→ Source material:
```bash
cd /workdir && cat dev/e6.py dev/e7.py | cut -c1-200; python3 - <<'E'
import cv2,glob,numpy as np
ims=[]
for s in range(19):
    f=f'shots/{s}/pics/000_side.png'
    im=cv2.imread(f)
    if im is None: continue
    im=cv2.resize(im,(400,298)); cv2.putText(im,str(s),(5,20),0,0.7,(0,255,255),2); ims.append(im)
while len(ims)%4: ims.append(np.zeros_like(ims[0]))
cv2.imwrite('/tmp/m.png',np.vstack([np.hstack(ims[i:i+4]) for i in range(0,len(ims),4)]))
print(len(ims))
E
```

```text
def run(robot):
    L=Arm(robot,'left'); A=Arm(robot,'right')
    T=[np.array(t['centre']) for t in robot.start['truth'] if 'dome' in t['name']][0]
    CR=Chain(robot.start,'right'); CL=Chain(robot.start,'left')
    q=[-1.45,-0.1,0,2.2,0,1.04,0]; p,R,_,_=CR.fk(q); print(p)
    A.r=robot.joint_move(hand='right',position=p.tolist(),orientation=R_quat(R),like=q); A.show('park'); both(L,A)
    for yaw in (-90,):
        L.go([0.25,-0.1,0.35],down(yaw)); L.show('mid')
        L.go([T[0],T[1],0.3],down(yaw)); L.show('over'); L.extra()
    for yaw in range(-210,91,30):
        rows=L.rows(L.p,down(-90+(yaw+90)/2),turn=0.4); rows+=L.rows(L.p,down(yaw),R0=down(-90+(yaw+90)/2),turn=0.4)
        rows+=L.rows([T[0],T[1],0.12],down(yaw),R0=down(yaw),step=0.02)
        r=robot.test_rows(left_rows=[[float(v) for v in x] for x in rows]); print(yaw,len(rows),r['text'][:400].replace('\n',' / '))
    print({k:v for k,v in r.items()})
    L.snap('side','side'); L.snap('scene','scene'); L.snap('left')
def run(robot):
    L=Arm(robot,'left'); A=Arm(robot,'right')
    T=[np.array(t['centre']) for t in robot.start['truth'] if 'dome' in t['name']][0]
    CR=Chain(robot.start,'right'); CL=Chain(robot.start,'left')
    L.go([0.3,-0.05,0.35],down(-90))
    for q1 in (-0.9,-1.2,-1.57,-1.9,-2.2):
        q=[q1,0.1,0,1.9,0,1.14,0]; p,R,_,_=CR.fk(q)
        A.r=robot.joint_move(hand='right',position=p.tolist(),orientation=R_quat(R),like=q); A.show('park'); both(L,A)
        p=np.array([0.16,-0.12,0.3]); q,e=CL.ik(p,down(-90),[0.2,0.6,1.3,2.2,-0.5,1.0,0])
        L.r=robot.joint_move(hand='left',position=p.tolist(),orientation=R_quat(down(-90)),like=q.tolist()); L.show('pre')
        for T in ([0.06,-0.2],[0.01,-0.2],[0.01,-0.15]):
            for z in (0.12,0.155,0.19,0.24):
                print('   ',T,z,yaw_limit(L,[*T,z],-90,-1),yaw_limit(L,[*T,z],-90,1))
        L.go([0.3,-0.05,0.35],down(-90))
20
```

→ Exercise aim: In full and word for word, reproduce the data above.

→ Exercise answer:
```bash
cd /workdir && cat dev/e6.py dev/e7.py | cut -c1-200; python3 - <<'E'
import cv2,glob,numpy as np
ims=[]
for s in range(19):
    f=f'shots/{s}/pics/000_side.png'
    im=cv2.imread(f)
    if im is None: continue
    im=cv2.resize(im,(400,298)); cv2.putText(im,str(s),(5,20),0,0.7,(0,255,255),2); ims.append(im)
while len(ims)%4: ims.append(np.zeros_like(ims[0]))
cv2.imwrite('/tmp/m.png',np.vstack([np.hstack(ims[i:i+4]) for i in range(0,len(ims),4)]))
print(len(ims))
E
```

```text
def run(robot):
    L=Arm(robot,'left'); A=Arm(robot,'right')
    T=[np.array(t['centre']) for t in robot.start['truth'] if 'dome' in t['name']][0]
    CR=Chain(robot.start,'right'); CL=Chain(robot.start,'left')
    q=[-1.45,-0.1,0,2.2,0,1.04,0]; p,R,_,_=CR.fk(q); print(p)
    A.r=robot.joint_move(hand='right',position=p.tolist(),orientation=R_quat(R),like=q); A.show('park'); both(L,A)
    for yaw in (-90,):
        L.go([0.25,-0.1,0.35],down(yaw)); L.show('mid')
        L.go([T[0],T[1],0.3],down(yaw)); L.show('over'); L.extra()
    for yaw in range(-210,91,30):
        rows=L.rows(L.p,down(-90+(yaw+90)/2),turn=0.4); rows+=L.rows(L.p,down(yaw),R0=down(-90+(yaw+90)/2),turn=0.4)
        rows+=L.rows([T[0],T[1],0.12],down(yaw),R0=down(yaw),step=0.02)
        r=robot.test_rows(left_rows=[[float(v) for v in x] for x in rows]); print(yaw,len(rows),r['text'][:400].replace('\n',' / '))
    print({k:v for k,v in r.items()})
    L.snap('side','side'); L.snap('scene','scene'); L.snap('left')
def run(robot):
    L=Arm(robot,'left'); A=Arm(robot,'right')
    T=[np.array(t['centre']) for t in robot.start['truth'] if 'dome' in t['name']][0]
    CR=Chain(robot.start,'right'); CL=Chain(robot.start,'left')
    L.go([0.3,-0.05,0.35],down(-90))
    for q1 in (-0.9,-1.2,-1.57,-1.9,-2.2):
        q=[q1,0.1,0,1.9,0,1.14,0]; p,R,_,_=CR.fk(q)
        A.r=robot.joint_move(hand='right',position=p.tolist(),orientation=R_quat(R),like=q); A.show('park'); both(L,A)
        p=np.array([0.16,-0.12,0.3]); q,e=CL.ik(p,down(-90),[0.2,0.6,1.3,2.2,-0.5,1.0,0])
        L.r=robot.joint_move(hand='left',position=p.tolist(),orientation=R_quat(down(-90)),like=q.tolist()); L.show('pre')
        for T in ([0.06,-0.2],[0.01,-0.2],[0.01,-0.15]):
            for z in (0.12,0.155,0.19,0.24):
                print('   ',T,z,yaw_limit(L,[*T,z],-90,-1),yaw_limit(L,[*T,z],-90,1))
        L.go([0.3,-0.05,0.35],down(-90))
20
```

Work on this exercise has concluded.